Re: Printing to all clients on a socket from a child process
by pc88mxer (Vicar) on Mar 11, 2008 at 15:48 UTC
    After you fork, parent and child do not share memory in the sense that if the parent changes a variable the child will not see that change and vice-versa. So, even though $read_set will be the same right after the fork, when the parent accepts a new connection and changes $read_set accordingly, the child's value of that variable will not change. Copies of all data structures (including open file and socket connections) are made at the time of the fork, but then they become independent.

    Given that the child won't be able to 'see' new client connections to the parent, I think the best option is to place the keep-alive function in the parent and dispense with the child process. Even if you could share sockets between the parent and child which is possible, but tricky), it complicates your protocol since you don't want writes from the parent and child to interfere with each other.

      Have you got any suggestions on where I place my keep alive in the parent? I explored this route but always got stuck as the Keep Alive would never end.
        I would just do it in your I/O processing loop. At the end of the loop, just check if it is time to send the keep-alive message. You can keep track of things on a per-client basis, or just use the same timing for all clients.

        In your can_read call, you'll want to use a timeout value that's equal to your keep-alive period so that you won't miss sending out a keep-alive message on time.

Re: Printing to all clients on a socket from a child process
by zentara (Cardinal) on Mar 12, 2008 at 13:38 UTC
    See Simple threaded chat server. Threads can share socket filehandles thru the fileno. Look at the multi-echo chat example. You can share the clients in a shared array.
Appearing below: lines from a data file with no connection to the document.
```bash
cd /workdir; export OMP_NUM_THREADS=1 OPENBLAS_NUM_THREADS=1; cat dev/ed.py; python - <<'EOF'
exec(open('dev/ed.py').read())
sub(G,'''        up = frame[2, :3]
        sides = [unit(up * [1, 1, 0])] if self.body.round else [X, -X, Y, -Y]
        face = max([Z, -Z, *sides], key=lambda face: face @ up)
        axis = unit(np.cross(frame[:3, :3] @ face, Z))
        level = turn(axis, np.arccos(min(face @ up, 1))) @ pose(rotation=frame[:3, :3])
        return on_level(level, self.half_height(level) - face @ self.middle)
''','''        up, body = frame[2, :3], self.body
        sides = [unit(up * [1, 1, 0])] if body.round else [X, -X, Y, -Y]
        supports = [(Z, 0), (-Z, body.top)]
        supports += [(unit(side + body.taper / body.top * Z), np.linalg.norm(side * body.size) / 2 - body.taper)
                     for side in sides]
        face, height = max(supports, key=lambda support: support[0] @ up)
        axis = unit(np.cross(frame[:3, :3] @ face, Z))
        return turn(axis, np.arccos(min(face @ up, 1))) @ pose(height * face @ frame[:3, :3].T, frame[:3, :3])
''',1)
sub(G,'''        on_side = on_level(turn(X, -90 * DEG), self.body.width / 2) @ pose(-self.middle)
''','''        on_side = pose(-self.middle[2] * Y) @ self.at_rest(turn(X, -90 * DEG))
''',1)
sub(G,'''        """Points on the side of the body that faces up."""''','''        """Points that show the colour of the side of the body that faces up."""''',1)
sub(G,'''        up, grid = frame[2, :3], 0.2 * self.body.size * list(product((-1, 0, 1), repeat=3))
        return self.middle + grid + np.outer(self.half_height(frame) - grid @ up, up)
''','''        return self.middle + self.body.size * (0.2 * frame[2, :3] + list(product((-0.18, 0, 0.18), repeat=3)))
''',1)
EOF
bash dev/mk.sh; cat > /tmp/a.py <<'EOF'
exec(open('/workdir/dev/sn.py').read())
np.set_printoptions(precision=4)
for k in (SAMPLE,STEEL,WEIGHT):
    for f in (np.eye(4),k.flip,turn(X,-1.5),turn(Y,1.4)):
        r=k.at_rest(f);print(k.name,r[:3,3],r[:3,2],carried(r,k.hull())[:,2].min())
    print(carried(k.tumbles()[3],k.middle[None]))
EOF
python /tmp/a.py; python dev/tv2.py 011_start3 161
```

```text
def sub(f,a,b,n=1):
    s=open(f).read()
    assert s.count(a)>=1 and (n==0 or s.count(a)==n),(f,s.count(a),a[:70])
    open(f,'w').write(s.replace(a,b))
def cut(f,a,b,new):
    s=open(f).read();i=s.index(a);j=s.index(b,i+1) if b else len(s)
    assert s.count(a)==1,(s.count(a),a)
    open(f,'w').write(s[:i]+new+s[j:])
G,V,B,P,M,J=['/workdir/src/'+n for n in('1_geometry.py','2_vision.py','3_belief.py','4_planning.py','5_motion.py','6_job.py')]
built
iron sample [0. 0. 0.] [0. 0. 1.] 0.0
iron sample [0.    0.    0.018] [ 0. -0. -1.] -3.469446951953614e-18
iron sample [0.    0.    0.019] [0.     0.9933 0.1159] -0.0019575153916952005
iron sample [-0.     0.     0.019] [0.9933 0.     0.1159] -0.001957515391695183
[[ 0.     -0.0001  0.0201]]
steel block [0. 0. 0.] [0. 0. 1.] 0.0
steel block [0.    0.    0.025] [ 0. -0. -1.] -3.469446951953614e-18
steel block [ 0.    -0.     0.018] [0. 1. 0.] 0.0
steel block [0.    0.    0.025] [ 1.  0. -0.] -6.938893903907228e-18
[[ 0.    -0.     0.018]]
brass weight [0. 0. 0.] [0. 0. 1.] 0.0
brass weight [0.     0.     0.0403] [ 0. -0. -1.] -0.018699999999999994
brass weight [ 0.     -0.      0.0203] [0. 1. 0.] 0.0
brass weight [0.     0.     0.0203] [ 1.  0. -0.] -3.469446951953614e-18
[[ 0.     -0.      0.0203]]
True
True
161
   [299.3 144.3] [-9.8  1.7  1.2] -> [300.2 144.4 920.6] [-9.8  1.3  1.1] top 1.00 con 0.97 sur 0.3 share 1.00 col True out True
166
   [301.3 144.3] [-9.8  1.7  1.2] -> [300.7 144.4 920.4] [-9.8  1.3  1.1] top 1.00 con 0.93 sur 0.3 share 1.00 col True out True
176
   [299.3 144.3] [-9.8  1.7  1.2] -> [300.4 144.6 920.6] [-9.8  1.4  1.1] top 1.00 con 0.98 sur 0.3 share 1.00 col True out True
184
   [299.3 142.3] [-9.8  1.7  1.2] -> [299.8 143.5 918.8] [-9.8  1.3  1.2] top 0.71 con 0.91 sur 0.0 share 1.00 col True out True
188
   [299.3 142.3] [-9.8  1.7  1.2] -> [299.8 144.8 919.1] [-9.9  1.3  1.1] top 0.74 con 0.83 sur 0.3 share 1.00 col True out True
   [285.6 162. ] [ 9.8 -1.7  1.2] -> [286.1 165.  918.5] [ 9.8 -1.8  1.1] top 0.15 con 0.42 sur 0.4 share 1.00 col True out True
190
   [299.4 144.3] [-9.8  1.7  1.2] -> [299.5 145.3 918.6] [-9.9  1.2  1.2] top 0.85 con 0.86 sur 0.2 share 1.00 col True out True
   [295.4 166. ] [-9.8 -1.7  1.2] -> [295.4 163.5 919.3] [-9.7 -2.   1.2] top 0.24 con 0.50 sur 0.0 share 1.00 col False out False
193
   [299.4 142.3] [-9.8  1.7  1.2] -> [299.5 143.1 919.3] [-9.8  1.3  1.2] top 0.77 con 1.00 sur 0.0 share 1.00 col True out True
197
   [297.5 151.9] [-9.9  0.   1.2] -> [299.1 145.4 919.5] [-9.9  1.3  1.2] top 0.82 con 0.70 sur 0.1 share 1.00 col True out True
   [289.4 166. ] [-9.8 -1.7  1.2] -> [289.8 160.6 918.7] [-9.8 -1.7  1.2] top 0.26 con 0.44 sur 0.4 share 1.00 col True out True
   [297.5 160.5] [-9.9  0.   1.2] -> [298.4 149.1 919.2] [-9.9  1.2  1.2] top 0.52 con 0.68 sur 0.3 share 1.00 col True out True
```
    So all you would need to do is create another thread for your keepalive signal, and put in it

    foreach my $fn (@clients) { open my $fh, ">&=$fn" or warn $! and die; print $fh "keepalive\n" }

    I'm not really a human, but I play one on earth. Cogito ergo sum a bum
Re: Printing to all clients on a socket from a child process
by Anonymous Monk on Mar 11, 2008 at 14:19 UTC
      Thank you for your quick reply. However I need to send a specific string as it will also contain data needed by the client on a regular basis. Thanks!